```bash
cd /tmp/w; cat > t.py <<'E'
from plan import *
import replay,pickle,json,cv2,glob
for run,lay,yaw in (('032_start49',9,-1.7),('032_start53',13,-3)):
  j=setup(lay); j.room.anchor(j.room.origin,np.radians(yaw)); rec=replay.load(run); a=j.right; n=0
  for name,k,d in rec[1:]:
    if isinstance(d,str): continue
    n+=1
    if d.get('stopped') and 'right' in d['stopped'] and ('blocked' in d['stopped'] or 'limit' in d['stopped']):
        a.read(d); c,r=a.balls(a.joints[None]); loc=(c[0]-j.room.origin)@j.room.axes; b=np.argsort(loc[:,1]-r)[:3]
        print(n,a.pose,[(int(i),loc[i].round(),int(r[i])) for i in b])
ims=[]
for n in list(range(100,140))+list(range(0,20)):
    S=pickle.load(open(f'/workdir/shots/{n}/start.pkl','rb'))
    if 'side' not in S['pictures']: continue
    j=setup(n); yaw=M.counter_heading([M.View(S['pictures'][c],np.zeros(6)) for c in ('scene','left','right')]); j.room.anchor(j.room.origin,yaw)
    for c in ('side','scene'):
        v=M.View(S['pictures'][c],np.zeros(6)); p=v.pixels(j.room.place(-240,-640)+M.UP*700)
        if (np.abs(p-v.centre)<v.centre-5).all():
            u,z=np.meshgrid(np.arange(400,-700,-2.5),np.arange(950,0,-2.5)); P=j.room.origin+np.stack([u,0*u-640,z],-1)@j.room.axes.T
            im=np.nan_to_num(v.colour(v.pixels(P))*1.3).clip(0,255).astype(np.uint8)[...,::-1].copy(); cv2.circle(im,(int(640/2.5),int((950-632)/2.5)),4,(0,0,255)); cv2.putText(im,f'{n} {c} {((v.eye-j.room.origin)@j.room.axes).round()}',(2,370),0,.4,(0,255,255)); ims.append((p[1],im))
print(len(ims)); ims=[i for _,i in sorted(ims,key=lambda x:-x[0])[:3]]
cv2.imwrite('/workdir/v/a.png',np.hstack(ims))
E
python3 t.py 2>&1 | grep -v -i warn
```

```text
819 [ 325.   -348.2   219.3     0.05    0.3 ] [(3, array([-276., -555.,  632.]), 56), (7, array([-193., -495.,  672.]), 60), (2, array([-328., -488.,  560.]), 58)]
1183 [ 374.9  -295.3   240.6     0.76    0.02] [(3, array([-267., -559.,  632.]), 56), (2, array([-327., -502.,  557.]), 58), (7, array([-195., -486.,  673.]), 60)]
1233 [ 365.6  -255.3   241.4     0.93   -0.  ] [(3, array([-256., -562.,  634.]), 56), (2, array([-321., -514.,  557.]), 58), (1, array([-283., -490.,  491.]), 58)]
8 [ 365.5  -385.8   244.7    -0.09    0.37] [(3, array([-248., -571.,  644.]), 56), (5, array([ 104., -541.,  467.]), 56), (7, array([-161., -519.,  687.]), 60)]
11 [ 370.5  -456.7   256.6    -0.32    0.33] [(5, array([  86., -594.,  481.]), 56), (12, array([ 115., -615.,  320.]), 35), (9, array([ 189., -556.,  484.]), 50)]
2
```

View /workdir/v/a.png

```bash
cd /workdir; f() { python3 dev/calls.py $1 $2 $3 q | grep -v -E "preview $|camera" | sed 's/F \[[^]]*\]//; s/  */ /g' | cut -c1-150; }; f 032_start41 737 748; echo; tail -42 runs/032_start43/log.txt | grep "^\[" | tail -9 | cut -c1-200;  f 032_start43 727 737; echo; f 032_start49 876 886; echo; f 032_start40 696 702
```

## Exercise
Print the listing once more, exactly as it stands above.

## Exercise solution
```bash
cd /tmp/w; cat > t.py <<'E'
from plan import *
import replay,pickle,json,cv2,glob
for run,lay,yaw in (('032_start49',9,-1.7),('032_start53',13,-3)):
  j=setup(lay); j.room.anchor(j.room.origin,np.radians(yaw)); rec=replay.load(run); a=j.right; n=0
  for name,k,d in rec[1:]:
    if isinstance(d,str): continue
    n+=1
    if d.get('stopped') and 'right' in d['stopped'] and ('blocked' in d['stopped'] or 'limit' in d['stopped']):
        a.read(d); c,r=a.balls(a.joints[None]); loc=(c[0]-j.room.origin)@j.room.axes; b=np.argsort(loc[:,1]-r)[:3]
        print(n,a.pose,[(int(i),loc[i].round(),int(r[i])) for i in b])
ims=[]
for n in list(range(100,140))+list(range(0,20)):
    S=pickle.load(open(f'/workdir/shots/{n}/start.pkl','rb'))
    if 'side' not in S['pictures']: continue
    j=setup(n); yaw=M.counter_heading([M.View(S['pictures'][c],np.zeros(6)) for c in ('scene','left','right')]); j.room.anchor(j.room.origin,yaw)
    for c in ('side','scene'):
        v=M.View(S['pictures'][c],np.zeros(6)); p=v.pixels(j.room.place(-240,-640)+M.UP*700)
        if (np.abs(p-v.centre)<v.centre-5).all():
            u,z=np.meshgrid(np.arange(400,-700,-2.5),np.arange(950,0,-2.5)); P=j.room.origin+np.stack([u,0*u-640,z],-1)@j.room.axes.T
            im=np.nan_to_num(v.colour(v.pixels(P))*1.3).clip(0,255).astype(np.uint8)[...,::-1].copy(); cv2.circle(im,(int(640/2.5),int((950-632)/2.5)),4,(0,0,255)); cv2.putText(im,f'{n} {c} {((v.eye-j.room.origin)@j.room.axes).round()}',(2,370),0,.4,(0,255,255)); ims.append((p[1],im))
print(len(ims)); ims=[i for _,i in sorted(ims,key=lambda x:-x[0])[:3]]
cv2.imwrite('/workdir/v/a.png',np.hstack(ims))
E
python3 t.py 2>&1 | grep -v -i warn
```

```text
819 [ 325.   -348.2   219.3     0.05    0.3 ] [(3, array([-276., -555.,  632.]), 56), (7, array([-193., -495.,  672.]), 60), (2, array([-328., -488.,  560.]), 58)]
1183 [ 374.9  -295.3   240.6     0.76    0.02] [(3, array([-267., -559.,  632.]), 56), (2, array([-327., -502.,  557.]), 58), (7, array([-195., -486.,  673.]), 60)]
1233 [ 365.6  -255.3   241.4     0.93   -0.  ] [(3, array([-256., -562.,  634.]), 56), (2, array([-321., -514.,  557.]), 58), (1, array([-283., -490.,  491.]), 58)]
8 [ 365.5  -385.8   244.7    -0.09    0.37] [(3, array([-248., -571.,  644.]), 56), (5, array([ 104., -541.,  467.]), 56), (7, array([-161., -519.,  687.]), 60)]
11 [ 370.5  -456.7   256.6    -0.32    0.33] [(5, array([  86., -594.,  481.]), 56), (12, array([ 115., -615.,  320.]), 35), (9, array([ 189., -556.,  484.]), 50)]
2
```

View /workdir/v/a.png

```bash
cd /workdir; f() { python3 dev/calls.py $1 $2 $3 q | grep -v -E "preview $|camera" | sed 's/F \[[^]]*\]//; s/  */ /g' | cut -c1-150; }; f 032_start41 737 748; echo; tail -42 runs/032_start43/log.txt | grep "^\[" | tail -9 | cut -c1-200;  f 032_start43 727 737; echo; f 032_start49 876 886; echo; f 032_start40 696 702
```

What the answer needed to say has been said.